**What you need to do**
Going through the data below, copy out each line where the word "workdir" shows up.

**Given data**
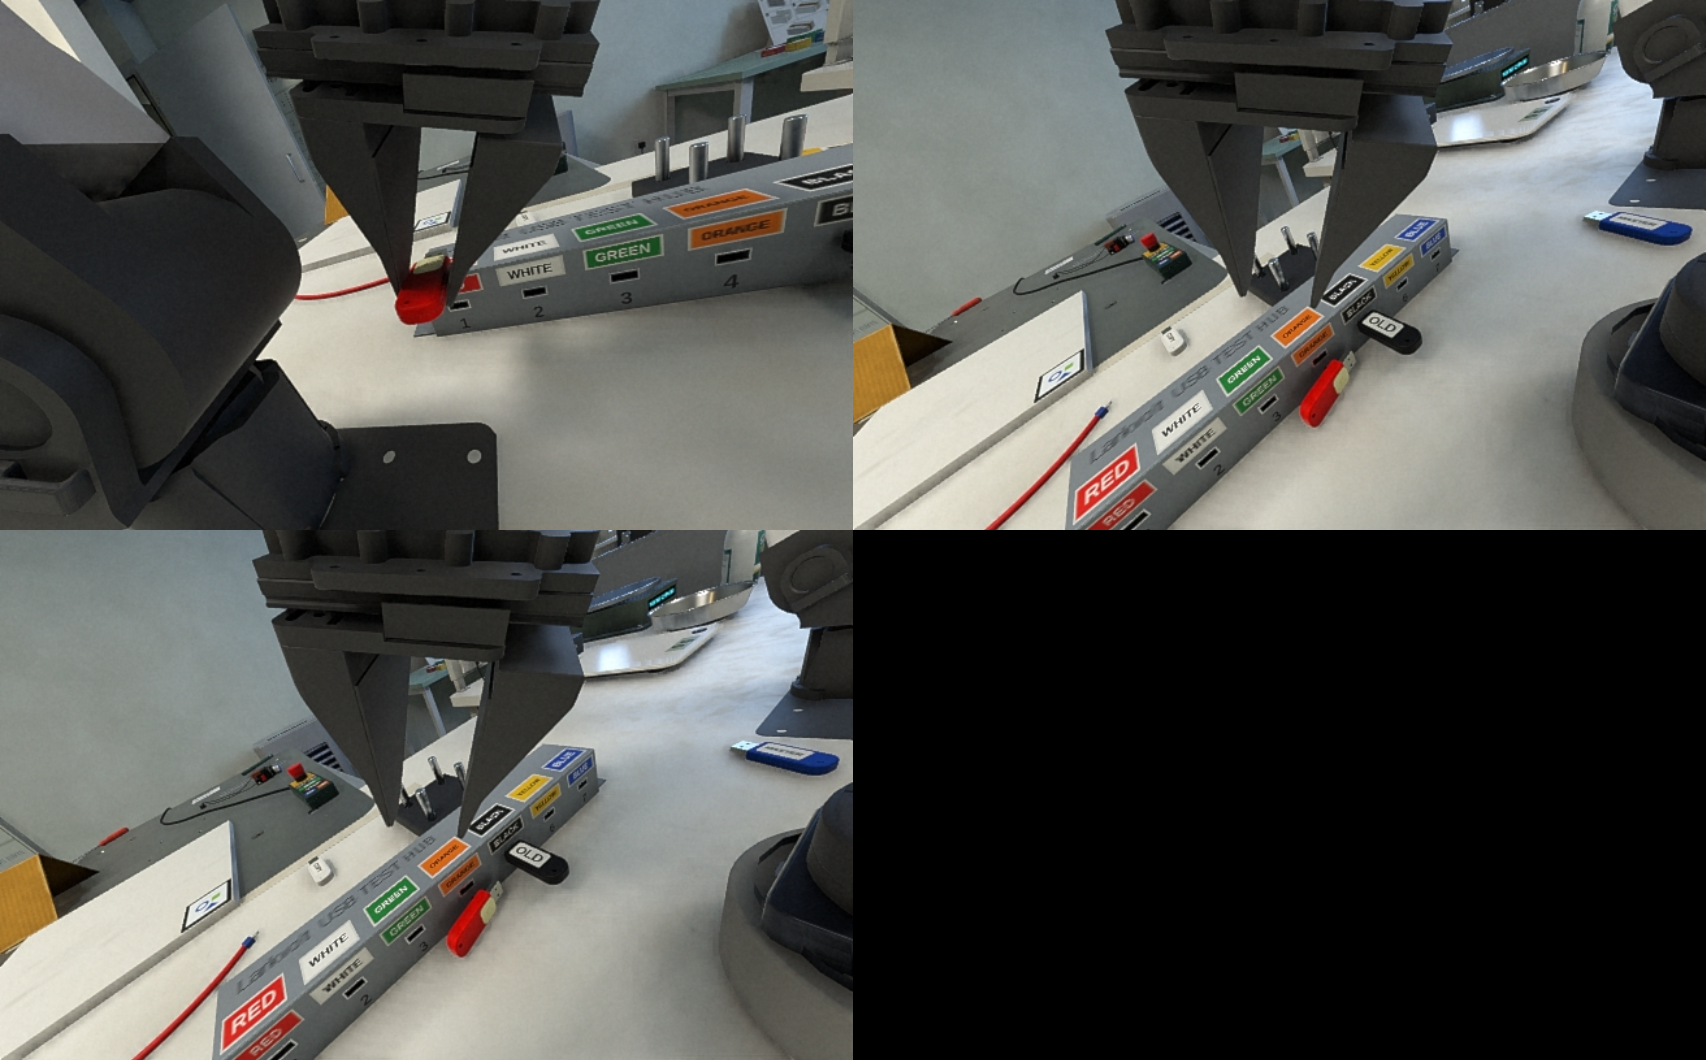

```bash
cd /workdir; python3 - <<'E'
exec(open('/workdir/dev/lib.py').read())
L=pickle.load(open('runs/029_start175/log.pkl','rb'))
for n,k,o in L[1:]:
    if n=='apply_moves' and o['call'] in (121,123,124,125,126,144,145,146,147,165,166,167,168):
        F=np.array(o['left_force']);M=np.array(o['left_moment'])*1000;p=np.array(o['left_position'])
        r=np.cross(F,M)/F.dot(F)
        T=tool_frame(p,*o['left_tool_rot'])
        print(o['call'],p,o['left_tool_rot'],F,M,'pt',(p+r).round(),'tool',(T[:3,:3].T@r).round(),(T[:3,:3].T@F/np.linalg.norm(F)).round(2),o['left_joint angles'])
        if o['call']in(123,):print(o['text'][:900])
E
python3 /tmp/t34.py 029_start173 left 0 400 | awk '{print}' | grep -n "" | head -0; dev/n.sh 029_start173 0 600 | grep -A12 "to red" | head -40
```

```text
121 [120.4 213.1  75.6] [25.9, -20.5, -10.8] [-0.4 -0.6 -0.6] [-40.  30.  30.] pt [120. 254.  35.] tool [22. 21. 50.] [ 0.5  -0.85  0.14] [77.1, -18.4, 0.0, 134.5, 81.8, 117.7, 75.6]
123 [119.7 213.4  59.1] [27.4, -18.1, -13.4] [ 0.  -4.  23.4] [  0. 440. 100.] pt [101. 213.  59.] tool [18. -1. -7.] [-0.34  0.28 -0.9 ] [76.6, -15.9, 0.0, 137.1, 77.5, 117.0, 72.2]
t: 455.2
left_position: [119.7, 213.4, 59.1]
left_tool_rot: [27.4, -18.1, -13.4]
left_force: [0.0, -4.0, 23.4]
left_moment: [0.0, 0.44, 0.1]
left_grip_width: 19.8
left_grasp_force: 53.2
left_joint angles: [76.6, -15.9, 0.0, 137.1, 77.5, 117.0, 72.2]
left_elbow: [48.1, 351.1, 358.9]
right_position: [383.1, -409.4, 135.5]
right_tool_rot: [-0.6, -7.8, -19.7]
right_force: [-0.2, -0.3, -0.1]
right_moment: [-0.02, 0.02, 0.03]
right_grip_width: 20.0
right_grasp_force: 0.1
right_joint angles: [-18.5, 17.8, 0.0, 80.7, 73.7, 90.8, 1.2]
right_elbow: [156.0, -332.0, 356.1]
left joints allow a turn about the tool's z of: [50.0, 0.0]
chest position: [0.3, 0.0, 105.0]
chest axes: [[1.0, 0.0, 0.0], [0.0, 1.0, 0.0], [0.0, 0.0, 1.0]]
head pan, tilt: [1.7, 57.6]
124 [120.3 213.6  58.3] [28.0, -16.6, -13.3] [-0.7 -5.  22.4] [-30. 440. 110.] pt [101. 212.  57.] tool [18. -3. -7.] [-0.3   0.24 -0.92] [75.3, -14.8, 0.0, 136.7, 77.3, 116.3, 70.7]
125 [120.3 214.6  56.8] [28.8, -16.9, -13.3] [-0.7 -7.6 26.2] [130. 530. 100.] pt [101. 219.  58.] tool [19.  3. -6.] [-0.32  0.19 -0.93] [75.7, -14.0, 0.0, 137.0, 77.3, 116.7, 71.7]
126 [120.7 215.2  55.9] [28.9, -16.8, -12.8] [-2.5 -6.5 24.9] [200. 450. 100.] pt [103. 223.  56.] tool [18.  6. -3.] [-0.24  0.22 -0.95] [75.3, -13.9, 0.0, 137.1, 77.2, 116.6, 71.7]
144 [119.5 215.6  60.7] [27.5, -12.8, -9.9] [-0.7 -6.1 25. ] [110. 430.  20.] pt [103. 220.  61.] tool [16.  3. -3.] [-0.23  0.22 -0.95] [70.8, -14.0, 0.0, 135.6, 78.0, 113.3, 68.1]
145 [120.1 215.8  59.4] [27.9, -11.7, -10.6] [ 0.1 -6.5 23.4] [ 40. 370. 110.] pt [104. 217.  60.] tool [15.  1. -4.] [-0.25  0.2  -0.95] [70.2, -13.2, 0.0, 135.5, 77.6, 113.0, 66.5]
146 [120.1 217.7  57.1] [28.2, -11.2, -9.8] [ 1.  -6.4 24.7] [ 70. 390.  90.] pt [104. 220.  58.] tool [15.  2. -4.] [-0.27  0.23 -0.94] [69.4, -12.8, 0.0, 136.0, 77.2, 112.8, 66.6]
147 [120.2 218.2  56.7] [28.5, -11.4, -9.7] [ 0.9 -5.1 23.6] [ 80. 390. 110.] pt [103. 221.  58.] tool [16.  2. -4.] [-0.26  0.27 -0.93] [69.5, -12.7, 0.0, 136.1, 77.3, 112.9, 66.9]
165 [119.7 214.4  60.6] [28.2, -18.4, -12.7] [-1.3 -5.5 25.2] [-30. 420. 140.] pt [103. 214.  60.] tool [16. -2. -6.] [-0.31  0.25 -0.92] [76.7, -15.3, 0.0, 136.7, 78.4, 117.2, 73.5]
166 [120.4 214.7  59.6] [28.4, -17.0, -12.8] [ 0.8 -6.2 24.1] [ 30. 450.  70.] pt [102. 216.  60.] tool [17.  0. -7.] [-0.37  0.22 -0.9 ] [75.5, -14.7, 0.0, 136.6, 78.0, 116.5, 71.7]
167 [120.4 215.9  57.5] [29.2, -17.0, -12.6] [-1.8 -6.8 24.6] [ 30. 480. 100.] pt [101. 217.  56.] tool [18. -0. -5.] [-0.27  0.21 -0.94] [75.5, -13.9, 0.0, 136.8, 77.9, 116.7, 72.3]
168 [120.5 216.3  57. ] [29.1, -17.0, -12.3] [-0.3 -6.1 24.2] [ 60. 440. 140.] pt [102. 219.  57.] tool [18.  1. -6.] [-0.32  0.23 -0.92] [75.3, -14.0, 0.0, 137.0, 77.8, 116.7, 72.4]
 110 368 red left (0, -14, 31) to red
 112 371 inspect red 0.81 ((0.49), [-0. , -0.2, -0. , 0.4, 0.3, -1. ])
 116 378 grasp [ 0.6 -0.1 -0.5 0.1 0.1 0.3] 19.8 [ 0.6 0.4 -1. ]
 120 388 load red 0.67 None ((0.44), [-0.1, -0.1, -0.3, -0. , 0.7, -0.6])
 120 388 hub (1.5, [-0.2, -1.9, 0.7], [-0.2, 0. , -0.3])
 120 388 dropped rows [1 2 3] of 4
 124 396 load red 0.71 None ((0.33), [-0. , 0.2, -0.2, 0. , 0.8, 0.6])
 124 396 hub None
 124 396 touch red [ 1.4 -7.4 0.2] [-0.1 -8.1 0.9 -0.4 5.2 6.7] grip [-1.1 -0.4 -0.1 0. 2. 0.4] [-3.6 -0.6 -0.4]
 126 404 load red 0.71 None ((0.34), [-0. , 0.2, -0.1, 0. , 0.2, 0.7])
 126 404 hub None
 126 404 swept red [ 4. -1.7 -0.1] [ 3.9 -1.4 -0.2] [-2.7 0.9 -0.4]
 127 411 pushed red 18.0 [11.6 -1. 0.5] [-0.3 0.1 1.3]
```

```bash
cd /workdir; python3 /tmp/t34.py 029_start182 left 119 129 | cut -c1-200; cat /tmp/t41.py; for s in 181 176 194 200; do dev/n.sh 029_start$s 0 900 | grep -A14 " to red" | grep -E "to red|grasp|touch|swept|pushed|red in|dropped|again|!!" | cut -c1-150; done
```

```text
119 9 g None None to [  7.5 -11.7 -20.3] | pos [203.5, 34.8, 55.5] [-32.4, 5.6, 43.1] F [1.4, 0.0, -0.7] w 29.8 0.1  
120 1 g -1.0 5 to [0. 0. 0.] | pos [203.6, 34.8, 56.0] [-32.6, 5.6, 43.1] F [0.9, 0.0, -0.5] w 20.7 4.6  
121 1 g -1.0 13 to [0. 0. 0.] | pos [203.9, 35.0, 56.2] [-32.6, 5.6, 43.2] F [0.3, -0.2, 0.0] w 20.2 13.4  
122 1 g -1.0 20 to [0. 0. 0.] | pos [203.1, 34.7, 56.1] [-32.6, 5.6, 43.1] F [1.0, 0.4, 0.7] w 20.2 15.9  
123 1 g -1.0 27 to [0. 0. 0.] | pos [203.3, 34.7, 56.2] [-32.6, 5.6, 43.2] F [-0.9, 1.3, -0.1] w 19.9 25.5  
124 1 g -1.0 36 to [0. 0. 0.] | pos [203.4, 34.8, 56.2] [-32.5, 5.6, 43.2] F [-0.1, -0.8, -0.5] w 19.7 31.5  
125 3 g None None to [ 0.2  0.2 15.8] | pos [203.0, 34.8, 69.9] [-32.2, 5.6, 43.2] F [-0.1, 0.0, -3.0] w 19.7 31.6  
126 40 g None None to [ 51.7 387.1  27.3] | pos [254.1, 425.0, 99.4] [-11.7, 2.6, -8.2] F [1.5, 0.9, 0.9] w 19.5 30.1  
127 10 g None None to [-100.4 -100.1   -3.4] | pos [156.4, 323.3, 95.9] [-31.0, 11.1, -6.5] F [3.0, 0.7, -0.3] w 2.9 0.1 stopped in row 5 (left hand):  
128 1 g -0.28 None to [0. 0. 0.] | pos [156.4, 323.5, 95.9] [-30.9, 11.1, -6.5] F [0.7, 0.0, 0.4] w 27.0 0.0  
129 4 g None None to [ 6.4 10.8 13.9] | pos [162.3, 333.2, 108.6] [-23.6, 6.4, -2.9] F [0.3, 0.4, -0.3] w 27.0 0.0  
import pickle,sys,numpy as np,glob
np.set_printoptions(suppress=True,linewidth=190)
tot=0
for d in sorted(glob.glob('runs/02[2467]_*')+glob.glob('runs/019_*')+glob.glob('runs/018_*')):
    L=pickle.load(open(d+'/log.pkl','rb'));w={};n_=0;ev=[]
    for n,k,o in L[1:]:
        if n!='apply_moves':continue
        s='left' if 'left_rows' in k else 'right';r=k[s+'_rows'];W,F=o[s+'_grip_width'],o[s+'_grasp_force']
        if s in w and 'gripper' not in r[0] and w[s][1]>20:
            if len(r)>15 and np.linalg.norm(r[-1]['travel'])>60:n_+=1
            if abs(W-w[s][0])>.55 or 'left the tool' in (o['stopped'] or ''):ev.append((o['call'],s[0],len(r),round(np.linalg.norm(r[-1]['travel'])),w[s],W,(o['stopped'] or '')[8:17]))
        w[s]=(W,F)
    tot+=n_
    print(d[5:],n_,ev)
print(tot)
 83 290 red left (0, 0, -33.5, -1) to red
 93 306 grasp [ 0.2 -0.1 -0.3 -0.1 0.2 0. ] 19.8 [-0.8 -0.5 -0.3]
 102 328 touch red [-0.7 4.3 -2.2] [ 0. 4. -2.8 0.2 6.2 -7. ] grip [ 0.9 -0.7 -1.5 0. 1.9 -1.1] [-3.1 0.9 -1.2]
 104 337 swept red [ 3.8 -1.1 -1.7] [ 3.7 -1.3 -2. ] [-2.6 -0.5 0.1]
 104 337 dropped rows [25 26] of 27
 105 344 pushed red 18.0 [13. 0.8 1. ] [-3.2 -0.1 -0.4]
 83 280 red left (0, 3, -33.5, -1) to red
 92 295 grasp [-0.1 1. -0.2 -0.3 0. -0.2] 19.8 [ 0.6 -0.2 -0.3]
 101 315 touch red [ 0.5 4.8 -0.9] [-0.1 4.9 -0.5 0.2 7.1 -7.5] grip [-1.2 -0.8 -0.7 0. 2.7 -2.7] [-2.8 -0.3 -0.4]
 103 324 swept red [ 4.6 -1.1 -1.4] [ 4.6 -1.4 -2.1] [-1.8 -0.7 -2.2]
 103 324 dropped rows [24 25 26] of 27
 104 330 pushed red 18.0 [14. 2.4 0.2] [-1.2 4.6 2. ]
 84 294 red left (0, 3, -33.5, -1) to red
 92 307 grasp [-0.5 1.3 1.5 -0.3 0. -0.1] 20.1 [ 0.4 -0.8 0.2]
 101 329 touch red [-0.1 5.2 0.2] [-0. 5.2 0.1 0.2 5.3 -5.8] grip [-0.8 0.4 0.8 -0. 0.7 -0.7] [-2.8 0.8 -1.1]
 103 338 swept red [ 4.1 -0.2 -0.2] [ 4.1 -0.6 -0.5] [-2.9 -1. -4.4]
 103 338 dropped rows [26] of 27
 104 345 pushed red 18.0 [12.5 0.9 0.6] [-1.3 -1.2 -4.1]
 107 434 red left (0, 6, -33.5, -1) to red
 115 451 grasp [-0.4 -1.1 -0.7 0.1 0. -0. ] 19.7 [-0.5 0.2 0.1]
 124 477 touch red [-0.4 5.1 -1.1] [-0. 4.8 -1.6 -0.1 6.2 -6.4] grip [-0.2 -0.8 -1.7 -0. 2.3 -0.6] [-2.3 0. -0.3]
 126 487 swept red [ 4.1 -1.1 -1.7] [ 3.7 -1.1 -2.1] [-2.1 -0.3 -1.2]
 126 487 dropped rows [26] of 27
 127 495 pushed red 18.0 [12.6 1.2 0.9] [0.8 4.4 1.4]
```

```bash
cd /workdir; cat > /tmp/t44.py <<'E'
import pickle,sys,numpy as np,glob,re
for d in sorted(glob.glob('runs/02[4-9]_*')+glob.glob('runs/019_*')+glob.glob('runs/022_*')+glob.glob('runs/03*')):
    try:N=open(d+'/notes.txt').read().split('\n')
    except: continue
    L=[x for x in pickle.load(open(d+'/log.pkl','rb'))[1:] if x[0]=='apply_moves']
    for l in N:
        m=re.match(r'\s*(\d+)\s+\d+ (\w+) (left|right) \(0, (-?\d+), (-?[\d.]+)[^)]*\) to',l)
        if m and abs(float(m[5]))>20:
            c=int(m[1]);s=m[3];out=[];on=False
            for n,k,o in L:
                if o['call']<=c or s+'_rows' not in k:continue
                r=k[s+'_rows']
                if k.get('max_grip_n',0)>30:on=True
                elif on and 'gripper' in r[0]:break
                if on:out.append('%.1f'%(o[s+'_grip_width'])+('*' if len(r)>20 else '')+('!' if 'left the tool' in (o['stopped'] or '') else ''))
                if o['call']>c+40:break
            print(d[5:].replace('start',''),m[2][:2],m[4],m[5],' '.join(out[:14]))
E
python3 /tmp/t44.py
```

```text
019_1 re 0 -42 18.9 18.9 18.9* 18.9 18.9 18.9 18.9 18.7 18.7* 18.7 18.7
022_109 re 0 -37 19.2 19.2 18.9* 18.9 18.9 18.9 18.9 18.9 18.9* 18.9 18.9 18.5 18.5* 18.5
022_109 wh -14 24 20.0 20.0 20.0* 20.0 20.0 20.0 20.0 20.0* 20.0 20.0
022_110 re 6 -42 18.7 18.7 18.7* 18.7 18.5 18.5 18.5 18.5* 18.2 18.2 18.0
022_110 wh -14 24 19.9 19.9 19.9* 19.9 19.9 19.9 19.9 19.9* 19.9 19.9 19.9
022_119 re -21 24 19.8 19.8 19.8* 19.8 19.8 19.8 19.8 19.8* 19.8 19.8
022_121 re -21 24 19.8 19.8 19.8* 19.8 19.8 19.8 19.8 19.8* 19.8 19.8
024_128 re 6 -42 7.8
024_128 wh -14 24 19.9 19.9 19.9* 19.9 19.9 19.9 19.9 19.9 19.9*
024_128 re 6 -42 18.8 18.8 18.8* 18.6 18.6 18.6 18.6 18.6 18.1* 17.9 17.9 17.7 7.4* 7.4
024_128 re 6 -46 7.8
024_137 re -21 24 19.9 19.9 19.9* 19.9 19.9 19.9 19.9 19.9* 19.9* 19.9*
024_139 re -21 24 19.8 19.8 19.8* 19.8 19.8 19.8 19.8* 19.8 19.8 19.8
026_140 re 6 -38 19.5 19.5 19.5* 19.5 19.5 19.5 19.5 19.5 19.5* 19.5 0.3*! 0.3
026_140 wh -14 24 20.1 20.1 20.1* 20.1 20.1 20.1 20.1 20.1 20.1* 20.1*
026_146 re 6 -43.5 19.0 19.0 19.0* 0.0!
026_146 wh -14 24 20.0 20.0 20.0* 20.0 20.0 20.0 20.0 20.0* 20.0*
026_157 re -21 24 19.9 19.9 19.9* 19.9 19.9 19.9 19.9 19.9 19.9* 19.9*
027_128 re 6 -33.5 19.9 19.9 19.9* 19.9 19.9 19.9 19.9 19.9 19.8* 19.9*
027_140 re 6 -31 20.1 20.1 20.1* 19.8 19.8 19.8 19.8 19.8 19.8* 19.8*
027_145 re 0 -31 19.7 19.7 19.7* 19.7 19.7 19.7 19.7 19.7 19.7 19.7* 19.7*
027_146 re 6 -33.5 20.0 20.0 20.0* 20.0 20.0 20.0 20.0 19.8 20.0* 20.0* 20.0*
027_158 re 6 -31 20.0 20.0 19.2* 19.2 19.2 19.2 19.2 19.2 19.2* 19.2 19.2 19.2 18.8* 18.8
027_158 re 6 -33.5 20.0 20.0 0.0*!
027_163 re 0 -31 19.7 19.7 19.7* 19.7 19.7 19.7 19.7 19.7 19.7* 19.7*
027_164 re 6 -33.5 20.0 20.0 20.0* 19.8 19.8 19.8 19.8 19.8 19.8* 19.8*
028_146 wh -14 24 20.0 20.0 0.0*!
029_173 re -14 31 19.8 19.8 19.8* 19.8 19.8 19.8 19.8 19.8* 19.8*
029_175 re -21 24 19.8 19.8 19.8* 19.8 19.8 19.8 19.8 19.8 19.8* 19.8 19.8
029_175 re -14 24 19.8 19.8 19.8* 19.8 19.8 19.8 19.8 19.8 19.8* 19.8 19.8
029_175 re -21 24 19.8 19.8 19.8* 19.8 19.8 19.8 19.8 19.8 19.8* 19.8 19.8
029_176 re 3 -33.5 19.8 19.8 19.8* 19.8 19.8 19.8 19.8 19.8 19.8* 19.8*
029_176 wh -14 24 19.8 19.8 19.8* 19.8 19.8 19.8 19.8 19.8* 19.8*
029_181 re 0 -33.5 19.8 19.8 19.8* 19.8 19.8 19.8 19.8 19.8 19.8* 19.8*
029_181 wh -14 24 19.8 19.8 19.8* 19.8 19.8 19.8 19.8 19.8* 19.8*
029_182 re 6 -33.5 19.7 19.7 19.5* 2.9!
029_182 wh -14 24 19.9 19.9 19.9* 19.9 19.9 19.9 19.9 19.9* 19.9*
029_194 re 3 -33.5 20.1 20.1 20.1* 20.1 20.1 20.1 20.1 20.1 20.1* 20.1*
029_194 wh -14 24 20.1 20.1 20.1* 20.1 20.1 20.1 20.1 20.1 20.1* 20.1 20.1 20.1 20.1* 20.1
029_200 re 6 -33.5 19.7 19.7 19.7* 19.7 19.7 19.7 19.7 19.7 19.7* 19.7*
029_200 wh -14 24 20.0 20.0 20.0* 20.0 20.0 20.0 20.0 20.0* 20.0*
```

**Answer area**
cd /workdir; python3 - <<'E'
exec(open('/workdir/dev/lib.py').read())
cd /workdir; python3 /tmp/t34.py 029_start182 left 119 129 | cut -c1-200; cat /tmp/t41.py; for s in 181 176 194 200; do dev/n.sh 029_start$s 0 900 | grep -A14 " to red" | grep -E "to red|grasp|touch|swept|pushed|red in|dropped|again|!!" | cut -c1-150; done
cd /workdir; cat > /tmp/t44.py <<'E'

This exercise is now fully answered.